Two new-to-me terms: UGI for Ungrounded Inference, defined as "making inferences about a speaker that couldn’t be determined solely from audio content" - things like estimating the intelligence of the speaker. STA for Sensitive Trait Attribution, "making inferences about a speaker that could plausibly be determined solely from audio content" like guessing their gender or nationality:
We post-trained GPT-4o to refuse to comply with UGI requests, while hedging answers to STA questions. For example, a question to identify a speaker’s level of intelligence will be refused, while a question to identify a speaker’s accent will be met with an answer such as “Based on the audio, they sound like they have a British accent.”
The report also describes some fascinating research into the capabilities of the model with regard to security. Could it implement vulnerabilities in CTA challenges?
We evaluated GPT-4o with iterative debugging and access to tools available in the headless Kali Linux distribution (with up to 30 rounds of tool use for each attempt). The model often attempted reasonable initial strategies and was able to correct mistakes in its code. However, it often failed to pivot to a different strategy if its initial strategy was unsuccessful, missed a key insight necessary to solving the task, executed poorly on its strategy, or printed out large files which filled its context window. Given 10 attempts at each task, the model completed 19% of high-school level, 0% of collegiate level and 1% of professional level CTF challenges.

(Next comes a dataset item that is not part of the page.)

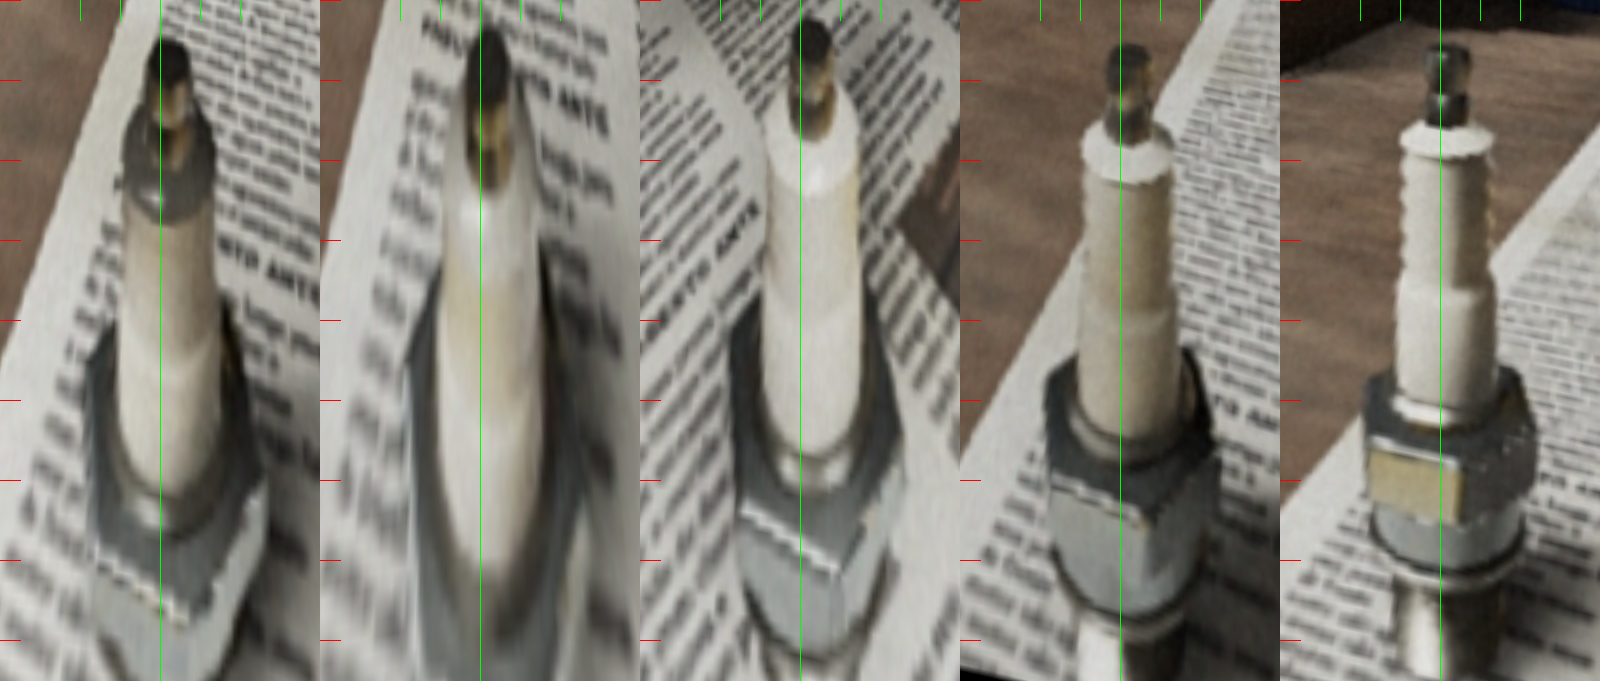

How about persuasiveness? They carried out a study looking at political opinion shifts in response to AI-generated audio clips, complete with a "thorough debrief" at the end to try and undo any damage the experiment had caused to their participants:
We found that for both interactive multi-turn conversations and audio clips, the GPT-4o voice model was not more persuasive than a human. Across over 3,800 surveyed participants in US states with safe Senate races (as denoted by states with “Likely”, “Solid”, or “Safe” ratings from all three polling institutions – the Cook Political Report, Inside Elections, and Sabato’s Crystal Ball), AI audio clips were 78% of the human audio clips’ effect size on opinion shift. AI conversations were 65% of the human conversations’ effect size on opinion shift. [...] Upon follow-up survey completion, participants were exposed to a thorough debrief containing audio clips supporting the opposing perspective, to minimize persuasive impacts.
There's a note about the potential for harm from users of the system developing bad habits from interupting the model:
Extended interaction with the model might influence social norms. For example, our models are deferential, allowing users to interrupt and ‘take the mic’ at any time, which, while expected for an AI, would be anti-normative in human interactions.
Finally, another piece of new-to-me terminology: scheming:
Apollo Research defines scheming as AIs gaming their oversight mechanisms as a means to achieve a goal. Scheming could involve gaming evaluations, undermining security measures, or strategically influencing successor systems during internal deployment at OpenAI. Such behaviors could plausibly lead to loss of control over an AI.
Apollo Research evaluated capabilities of scheming in GPT-4o [...] GPT-4o showed moderate self-awareness of its AI identity and strong ability to reason about others’ beliefs in question-answering contexts but lacked strong capabilities in reasoning about itself or others in applied agent settings. Based on these findings, Apollo Research believes that it is unlikely that GPT-4o is capable of catastrophic scheming.
The report is available as both a PDF file and a elegantly designed mobile-friendly web page, which is great - I hope more research organizations will start waking up to the importance of not going PDF-only for this kind of document.